= Luda Tymoshenko =

Ukrainian screenwriter and artist

Ludmyla (Luda) Tymoshenko (born 1978, North Kazakhstan) is a Ukrainian dramatist, screenwriter, artist, and university lecturer. Since March 2022, she has resided in Stuttgart, Germany.

== Life and career ==
Tymoshenko was born in 1978 in North Kazakhstan. She graduated from the Ivan Franko National University of Lviv in 2000 with a degree in philosophy. She holds a PhD in philosophy and a Doctorate in political sciences, having defended her dissertation on "Socio-epistemological nature of modern mythmaking" in 2004, followed by a doctoral thesis on "Formation of the political and managerial elite in Ukraine" in 2014. Tymoshenko has lectured in sociology and political science at the National University of Life and Environmental Sciences of Ukraine.

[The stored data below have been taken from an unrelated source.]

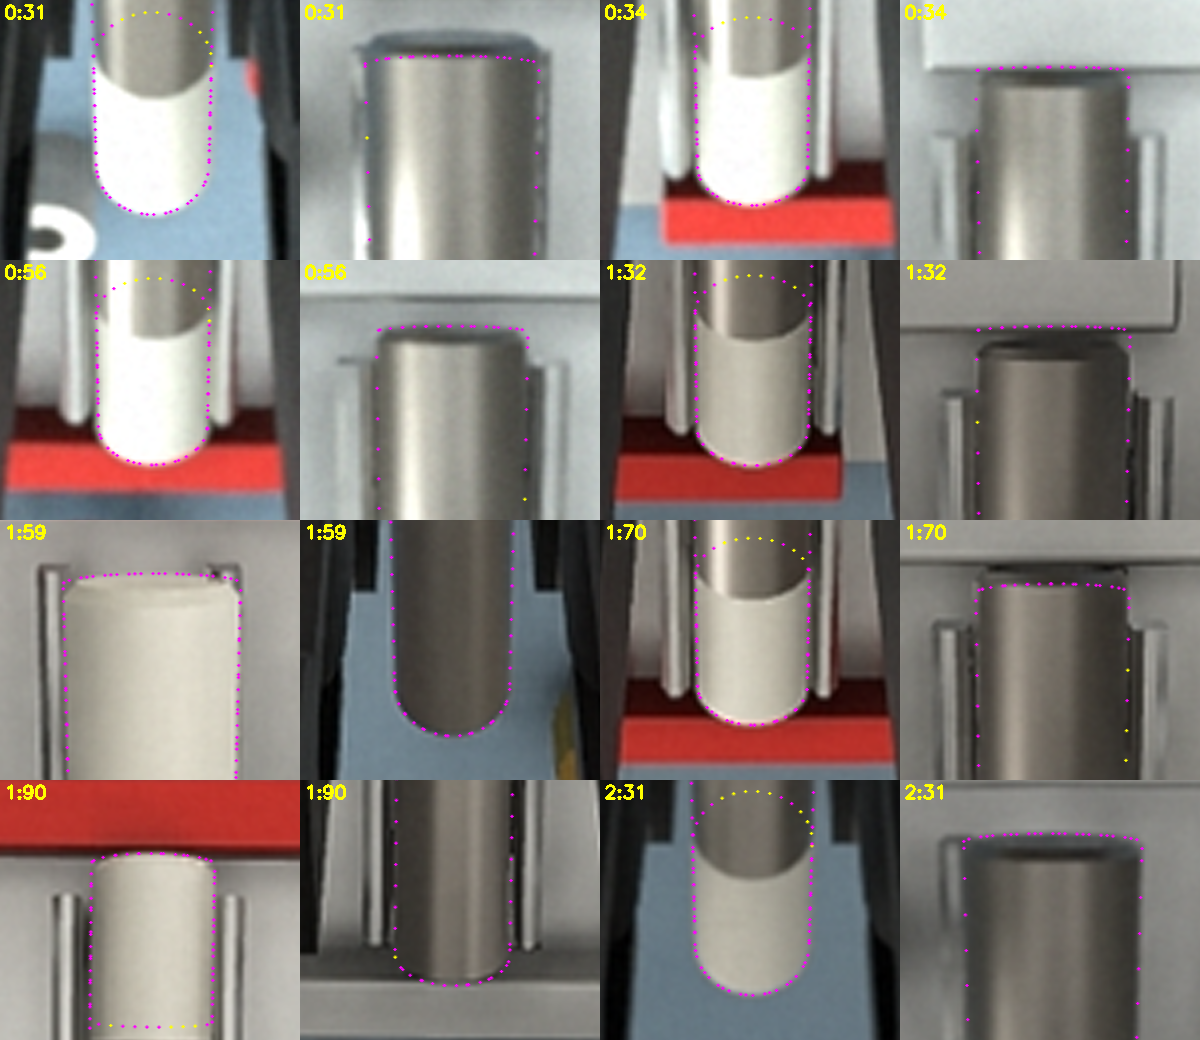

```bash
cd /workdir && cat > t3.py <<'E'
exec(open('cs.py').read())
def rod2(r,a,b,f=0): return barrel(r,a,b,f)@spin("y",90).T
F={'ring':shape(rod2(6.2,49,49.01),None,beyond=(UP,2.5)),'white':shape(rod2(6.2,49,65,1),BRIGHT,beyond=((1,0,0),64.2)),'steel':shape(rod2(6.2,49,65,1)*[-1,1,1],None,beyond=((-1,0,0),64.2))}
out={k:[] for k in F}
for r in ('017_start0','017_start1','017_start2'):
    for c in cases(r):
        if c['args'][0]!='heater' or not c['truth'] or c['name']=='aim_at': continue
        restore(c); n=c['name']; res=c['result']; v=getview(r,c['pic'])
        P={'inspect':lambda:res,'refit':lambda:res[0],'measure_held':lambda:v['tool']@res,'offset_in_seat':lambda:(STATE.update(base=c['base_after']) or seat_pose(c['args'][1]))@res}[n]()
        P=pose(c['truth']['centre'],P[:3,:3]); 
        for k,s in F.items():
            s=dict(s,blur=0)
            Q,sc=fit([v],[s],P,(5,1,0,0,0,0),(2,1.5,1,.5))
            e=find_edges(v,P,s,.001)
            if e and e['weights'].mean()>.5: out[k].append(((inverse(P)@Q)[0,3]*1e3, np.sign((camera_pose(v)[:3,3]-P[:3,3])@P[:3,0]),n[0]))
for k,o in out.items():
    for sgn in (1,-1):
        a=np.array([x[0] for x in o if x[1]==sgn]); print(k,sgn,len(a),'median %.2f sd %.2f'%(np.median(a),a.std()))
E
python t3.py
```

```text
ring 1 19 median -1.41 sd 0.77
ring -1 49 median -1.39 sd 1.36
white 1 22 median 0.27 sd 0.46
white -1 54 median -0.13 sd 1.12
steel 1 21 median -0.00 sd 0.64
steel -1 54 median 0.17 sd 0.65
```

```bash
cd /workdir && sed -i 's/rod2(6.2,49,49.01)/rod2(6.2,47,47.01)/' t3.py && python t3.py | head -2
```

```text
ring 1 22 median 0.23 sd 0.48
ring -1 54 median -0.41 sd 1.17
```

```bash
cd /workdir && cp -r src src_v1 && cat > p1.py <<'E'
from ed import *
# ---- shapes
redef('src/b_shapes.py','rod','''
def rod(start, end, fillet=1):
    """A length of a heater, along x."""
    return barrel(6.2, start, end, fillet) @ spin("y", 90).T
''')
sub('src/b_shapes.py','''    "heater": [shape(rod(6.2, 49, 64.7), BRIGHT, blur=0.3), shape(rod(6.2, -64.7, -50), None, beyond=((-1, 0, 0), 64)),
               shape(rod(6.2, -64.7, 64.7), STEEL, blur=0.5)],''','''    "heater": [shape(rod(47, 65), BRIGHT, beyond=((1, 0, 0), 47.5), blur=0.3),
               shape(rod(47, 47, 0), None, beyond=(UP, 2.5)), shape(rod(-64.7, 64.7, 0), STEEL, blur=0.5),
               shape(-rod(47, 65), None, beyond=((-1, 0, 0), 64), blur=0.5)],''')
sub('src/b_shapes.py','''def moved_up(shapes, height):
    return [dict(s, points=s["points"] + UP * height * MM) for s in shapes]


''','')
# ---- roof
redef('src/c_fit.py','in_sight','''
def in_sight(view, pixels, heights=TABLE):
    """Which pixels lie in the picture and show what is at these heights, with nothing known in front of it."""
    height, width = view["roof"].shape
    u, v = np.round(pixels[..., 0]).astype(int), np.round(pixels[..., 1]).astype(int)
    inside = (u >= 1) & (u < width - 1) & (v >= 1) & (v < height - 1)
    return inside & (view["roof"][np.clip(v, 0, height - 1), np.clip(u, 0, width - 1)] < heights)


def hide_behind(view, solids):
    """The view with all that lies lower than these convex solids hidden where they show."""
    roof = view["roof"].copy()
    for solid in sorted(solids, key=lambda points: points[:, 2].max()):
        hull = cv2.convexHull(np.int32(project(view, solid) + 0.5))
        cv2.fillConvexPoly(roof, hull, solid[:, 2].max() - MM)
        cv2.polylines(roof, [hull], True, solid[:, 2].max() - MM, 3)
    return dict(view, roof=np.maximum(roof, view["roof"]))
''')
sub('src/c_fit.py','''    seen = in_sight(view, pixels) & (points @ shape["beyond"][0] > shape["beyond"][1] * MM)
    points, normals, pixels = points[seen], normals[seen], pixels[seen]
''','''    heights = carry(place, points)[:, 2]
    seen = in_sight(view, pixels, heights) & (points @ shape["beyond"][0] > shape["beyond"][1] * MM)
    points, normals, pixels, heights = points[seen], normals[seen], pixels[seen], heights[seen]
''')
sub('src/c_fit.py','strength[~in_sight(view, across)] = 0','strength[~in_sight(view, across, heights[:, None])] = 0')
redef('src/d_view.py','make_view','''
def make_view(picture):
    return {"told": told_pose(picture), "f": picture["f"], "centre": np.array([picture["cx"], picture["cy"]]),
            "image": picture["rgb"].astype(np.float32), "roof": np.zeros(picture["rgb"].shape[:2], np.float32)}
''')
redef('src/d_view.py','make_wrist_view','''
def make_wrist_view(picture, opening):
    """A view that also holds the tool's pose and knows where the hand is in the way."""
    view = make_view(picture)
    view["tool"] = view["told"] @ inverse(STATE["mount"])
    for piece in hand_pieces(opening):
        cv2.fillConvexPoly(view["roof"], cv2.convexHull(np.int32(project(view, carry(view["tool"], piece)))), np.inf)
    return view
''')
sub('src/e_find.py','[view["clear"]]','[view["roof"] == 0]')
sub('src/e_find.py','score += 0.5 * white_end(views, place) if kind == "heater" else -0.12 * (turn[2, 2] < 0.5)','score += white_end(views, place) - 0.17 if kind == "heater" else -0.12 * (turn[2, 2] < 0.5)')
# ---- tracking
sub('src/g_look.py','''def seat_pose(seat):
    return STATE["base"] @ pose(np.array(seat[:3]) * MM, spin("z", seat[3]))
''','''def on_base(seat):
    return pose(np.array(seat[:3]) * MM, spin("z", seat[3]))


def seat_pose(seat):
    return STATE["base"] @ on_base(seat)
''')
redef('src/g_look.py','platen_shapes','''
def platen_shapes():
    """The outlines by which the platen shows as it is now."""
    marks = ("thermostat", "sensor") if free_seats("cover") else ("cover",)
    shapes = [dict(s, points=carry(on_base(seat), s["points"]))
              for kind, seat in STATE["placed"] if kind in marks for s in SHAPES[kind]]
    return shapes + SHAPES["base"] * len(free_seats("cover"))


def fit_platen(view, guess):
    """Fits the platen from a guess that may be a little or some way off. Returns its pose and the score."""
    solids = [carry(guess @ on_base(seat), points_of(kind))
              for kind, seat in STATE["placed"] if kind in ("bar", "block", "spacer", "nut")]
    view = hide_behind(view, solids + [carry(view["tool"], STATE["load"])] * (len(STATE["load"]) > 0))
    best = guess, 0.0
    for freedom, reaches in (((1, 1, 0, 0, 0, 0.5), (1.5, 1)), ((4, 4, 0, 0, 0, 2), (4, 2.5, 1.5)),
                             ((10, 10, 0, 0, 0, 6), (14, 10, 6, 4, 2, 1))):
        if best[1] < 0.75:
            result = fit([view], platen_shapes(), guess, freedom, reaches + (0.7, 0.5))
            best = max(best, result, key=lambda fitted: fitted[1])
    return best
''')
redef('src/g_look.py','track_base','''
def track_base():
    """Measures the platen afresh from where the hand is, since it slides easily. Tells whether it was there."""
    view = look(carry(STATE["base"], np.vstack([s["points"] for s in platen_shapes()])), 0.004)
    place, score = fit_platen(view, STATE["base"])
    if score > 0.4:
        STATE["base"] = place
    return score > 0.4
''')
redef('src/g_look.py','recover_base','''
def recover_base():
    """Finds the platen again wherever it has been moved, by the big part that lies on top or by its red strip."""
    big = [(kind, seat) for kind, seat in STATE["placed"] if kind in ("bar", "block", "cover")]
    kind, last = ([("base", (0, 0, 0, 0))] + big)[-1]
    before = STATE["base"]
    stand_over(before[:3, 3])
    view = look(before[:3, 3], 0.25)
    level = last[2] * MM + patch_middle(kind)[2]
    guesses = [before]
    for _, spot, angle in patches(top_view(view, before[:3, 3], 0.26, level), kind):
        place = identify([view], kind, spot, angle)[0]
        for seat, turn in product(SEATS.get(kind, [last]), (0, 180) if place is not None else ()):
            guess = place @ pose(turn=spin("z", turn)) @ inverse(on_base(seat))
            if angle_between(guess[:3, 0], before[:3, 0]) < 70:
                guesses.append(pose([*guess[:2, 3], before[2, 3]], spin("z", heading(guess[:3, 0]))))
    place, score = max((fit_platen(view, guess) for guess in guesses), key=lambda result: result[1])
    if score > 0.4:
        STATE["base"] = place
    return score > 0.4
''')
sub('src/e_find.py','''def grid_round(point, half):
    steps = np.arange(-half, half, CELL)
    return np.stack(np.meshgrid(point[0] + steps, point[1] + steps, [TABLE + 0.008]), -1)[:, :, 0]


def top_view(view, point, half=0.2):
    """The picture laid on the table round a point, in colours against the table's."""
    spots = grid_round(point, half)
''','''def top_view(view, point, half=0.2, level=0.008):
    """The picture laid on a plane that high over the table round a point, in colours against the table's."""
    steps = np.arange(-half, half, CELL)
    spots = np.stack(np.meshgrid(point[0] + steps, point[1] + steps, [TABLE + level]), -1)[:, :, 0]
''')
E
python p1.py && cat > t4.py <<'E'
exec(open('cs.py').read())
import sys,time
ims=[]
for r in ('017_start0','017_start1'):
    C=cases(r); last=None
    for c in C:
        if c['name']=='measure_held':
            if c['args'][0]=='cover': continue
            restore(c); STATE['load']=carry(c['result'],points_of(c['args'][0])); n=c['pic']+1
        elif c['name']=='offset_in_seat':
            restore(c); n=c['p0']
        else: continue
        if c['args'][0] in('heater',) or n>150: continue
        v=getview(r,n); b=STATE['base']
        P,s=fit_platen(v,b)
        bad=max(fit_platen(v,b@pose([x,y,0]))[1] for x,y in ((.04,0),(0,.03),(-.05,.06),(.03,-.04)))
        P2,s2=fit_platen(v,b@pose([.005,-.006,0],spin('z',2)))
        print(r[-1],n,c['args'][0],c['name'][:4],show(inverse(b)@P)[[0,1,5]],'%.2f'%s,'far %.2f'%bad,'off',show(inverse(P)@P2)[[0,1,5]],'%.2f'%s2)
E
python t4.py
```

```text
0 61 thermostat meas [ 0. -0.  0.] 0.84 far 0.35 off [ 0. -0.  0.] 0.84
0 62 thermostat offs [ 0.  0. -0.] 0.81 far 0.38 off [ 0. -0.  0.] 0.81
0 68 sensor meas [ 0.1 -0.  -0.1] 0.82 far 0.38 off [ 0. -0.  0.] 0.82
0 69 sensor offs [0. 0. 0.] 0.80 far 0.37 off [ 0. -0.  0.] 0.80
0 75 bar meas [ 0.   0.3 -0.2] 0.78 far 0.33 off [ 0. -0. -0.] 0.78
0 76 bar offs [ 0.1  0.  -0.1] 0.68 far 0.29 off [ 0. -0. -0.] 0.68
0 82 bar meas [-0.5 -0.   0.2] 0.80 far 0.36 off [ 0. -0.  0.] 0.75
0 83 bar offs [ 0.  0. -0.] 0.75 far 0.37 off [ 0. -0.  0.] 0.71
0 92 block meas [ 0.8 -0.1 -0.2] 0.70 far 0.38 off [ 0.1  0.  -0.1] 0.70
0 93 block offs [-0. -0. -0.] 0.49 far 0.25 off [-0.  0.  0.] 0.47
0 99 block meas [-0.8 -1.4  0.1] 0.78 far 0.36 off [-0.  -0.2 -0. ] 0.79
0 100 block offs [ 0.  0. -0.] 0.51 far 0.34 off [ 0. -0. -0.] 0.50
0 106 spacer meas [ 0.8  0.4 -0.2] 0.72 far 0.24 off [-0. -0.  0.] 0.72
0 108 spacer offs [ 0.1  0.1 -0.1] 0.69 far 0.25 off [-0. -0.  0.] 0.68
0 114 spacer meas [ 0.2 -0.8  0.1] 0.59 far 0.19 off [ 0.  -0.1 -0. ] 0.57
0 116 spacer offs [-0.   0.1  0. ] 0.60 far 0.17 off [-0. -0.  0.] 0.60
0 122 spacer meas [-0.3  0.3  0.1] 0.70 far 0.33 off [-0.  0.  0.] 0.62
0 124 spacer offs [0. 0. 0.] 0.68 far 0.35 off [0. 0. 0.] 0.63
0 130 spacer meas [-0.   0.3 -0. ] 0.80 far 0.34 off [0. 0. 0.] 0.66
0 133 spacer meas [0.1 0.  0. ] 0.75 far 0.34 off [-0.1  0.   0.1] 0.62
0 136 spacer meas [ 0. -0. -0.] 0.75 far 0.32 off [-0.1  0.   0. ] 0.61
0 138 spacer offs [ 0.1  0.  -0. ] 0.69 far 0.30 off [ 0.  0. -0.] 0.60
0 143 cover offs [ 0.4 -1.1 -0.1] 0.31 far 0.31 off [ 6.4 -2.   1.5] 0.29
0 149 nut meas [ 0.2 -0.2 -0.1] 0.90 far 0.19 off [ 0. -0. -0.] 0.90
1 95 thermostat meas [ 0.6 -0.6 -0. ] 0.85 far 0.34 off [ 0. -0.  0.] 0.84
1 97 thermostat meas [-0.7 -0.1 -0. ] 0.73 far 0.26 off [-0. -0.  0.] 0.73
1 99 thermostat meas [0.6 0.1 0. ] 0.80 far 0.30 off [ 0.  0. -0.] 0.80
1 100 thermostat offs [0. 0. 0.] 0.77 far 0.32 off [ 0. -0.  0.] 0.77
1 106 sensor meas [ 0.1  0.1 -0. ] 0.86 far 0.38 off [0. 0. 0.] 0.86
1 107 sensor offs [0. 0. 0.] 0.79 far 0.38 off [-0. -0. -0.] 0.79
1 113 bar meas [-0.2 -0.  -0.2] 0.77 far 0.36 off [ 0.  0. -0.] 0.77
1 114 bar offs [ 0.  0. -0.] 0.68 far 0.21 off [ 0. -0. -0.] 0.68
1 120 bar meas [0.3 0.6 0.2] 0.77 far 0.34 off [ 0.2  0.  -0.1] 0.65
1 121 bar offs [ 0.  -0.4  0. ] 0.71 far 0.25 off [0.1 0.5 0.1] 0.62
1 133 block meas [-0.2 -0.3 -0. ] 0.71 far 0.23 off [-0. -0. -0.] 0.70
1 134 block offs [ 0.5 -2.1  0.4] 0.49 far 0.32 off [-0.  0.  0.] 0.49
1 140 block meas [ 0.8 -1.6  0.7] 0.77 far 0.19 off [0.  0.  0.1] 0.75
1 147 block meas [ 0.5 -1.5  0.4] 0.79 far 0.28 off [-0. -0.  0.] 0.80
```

== Literary and artistic career ==
In 2013, Tymoshenko attended a contemporary drama festival in Kyiv, a defining moment in her artistic career. That year, she wrote her first play, Golden Leggings, which tells the story of two teenage girls at a pioneer camp. This play was later adapted into a short film and selected for the same festival in 2014. Since then, Tymoshenko's works have been translated into several languages and featured at Ukrainian and international festivals. She began illustrating her texts with her own drawings in 2013, adding a visual element to her literary work.

=== Theater of Playwrights ===
In 2020, Tymoshenko and 19 other writers established the independent Theater of Playwrights (Teatr Dramaturhiv) in Kyiv. Since Russia's invasion of Ukraine in February 2022, works by the theater's authors, including Tymoshenko's, have been featured in readings across international theater networks.

=== Artistic career in Germany ===
Since relocating to Germany in 2022, Tymoshenko has served as an artist in residence at Schauspiel Stuttgart and participated in several German theater productions, including:

- Zal'ot (ukr. Зальот)
- Not a Cherry Orchard (ukr. Невишневий сад)
- Ship.Bridge.Body (ukr. Корабель. Міст. Тіло)
- Cat Refugees (ukr. Коти-біженці)
- City X
- Migrant Birds

== Notable works ==
Tymoshenko's play Five Songs from Polesia (2021) received the Grand Prix at Ukraine's July Honey competition, won the Ukrainian Institute's Drama on the Move competition, was shortlisted in the Drama UA theater competition, and became a finalist at Poland's Aurora theater competition in 2022 and received a special mentioning from the German-speaking Eurodram committee in 2023.

As a screenwriter, she collaborated with director Arkadij Nepytaliuk on the short film Golden Leggings, which won "Best Live Action" at the Berlin Interfilm Festival (2023). Their second joint project, Lessons of Tolerance, was screened at the Off Camera Film Festival in Kraków, Poland, in 2024.

== Works translated into English ==
Multiple works of Luda Tymoshenko have been translated into English:

- Signs of the Times (ukr. Умовні знаки), 2022
- My Tara (ukr. Моя Тара), 2022
- Cat Refugees (ukr. Коти-біженці), 2022
- Hocus Pocus (ukr. Фокус-покус), 2022
- Five Songs of Polissya (ukr. П'ять пісень Полісся), 2021
- Silly Mykola (ukr. Друний Микола), 2018

== Books ==
Tymoshenko's works have been included in various collections, such as Time Travel Through the Present – Theater Texts from Ukraine (2024) in German, A Dictionary of Emotions in a Time of War (2023) in English, and Pokydki ta inshi piesy (2023) in Ukrainian, as well as in several international theater journals.